I swallowed the automatic huff that tried to escape. That wasn’t anything I hadn’t already figured out, so I waited for more.
“The bond is not only instinct. It is not only… physical or sharing emotions.”
His gaze returned to the wall as if he couldn’t look at me while he explained.
“It changes things. Priorities. Warriors believe bonding makes an alpha weak.”
I tilted my head, trying to figure out why they would think that. Physically, nothing had changed about Rhydek besides a new glowing mark on his chest, so his strength remained.
But he was now connected to me.
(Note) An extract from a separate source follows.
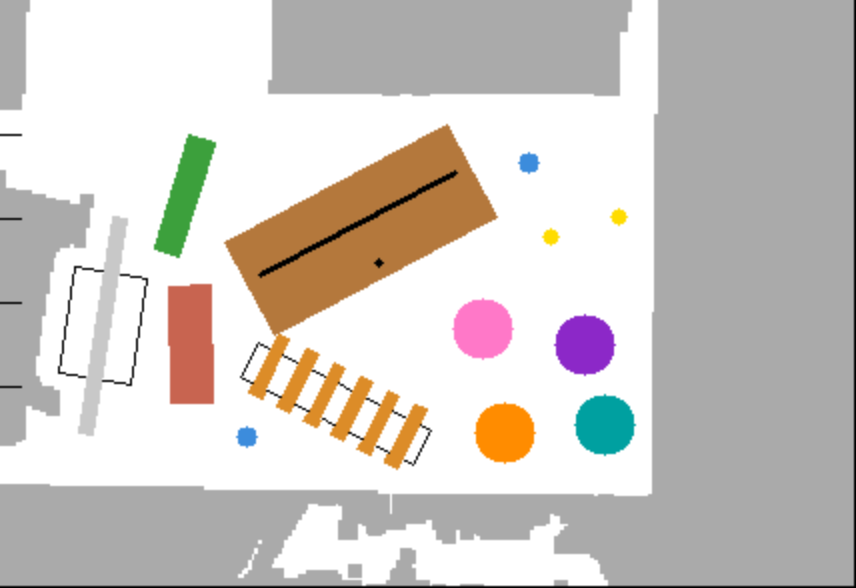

If this wasn’t specific to bonding Humans, then it was about emotions and his mental state. If his affected mine, then the reverse would have to be true.
“I can see that. Kael and Serenya are bonded, is he weak?”
That earned the faintest twitch of his mouth, and he met my gaze again.
“He had to fight to prove it didn’t weaken him. I doubt anyone will challenge me the same way, but it will take time for the bond to settle. Right now, everything is… heightened.”
“So, you need to avoid me?”
A flash of irritation tightened his features before he sighed. Rubbing the back of his neck with one hand, he let it drop and shrugged.
“I’m not avoiding you. I am ensuring I do not—”
He cut himself off, turning away from me again with a huff. I understood it was hard to open up to someone, but since we were tied together, I was going to feel it anyway.
I leaned forward and placed a hand on his arm to pull his focus back to me.
“Do not what?”
His jaw tightened again and his kethra shone yellow. I waited for him to say he didn’t want to fall for me, mislead me, or some other drivel that matched his actions prior to my heat.
“That I don’t hurt you.”
My thoughts froze. That wasn’t what I’d expected, and I leaned back to study him. The lingering frustration drained away once I knew why he seemed to waver so much.
“You’re not going to hurt me, Rhydek.”
His eyes narrowed and I felt the way he rejected what I’d said without him having to voice it.
“You don’t know that.”
Lips twisting, I scoff.
“The type of person who hurts another is not the same one who worries about hurting them. The fact that you think you might, proves you won’t.”
It wasn’t entirely true, accidents happened, but knowing he feared hurting me gave me enough assurance to quell any worry I might have had, even though Rhydek had never given me reason to be concerned. He was intense and sometimes rough, but he’d never been cruel.
Rhydek didn’t respond, but the tension in him seemed to ease. It wasn’t gone, but it was less intense than before.
I let the silence stretch without pushing him further. Knowing what made him keep pulling away made it easier to accept, and while I hoped we could get past it, I knew fears like that had a tendency to pop up again. It was going to take time.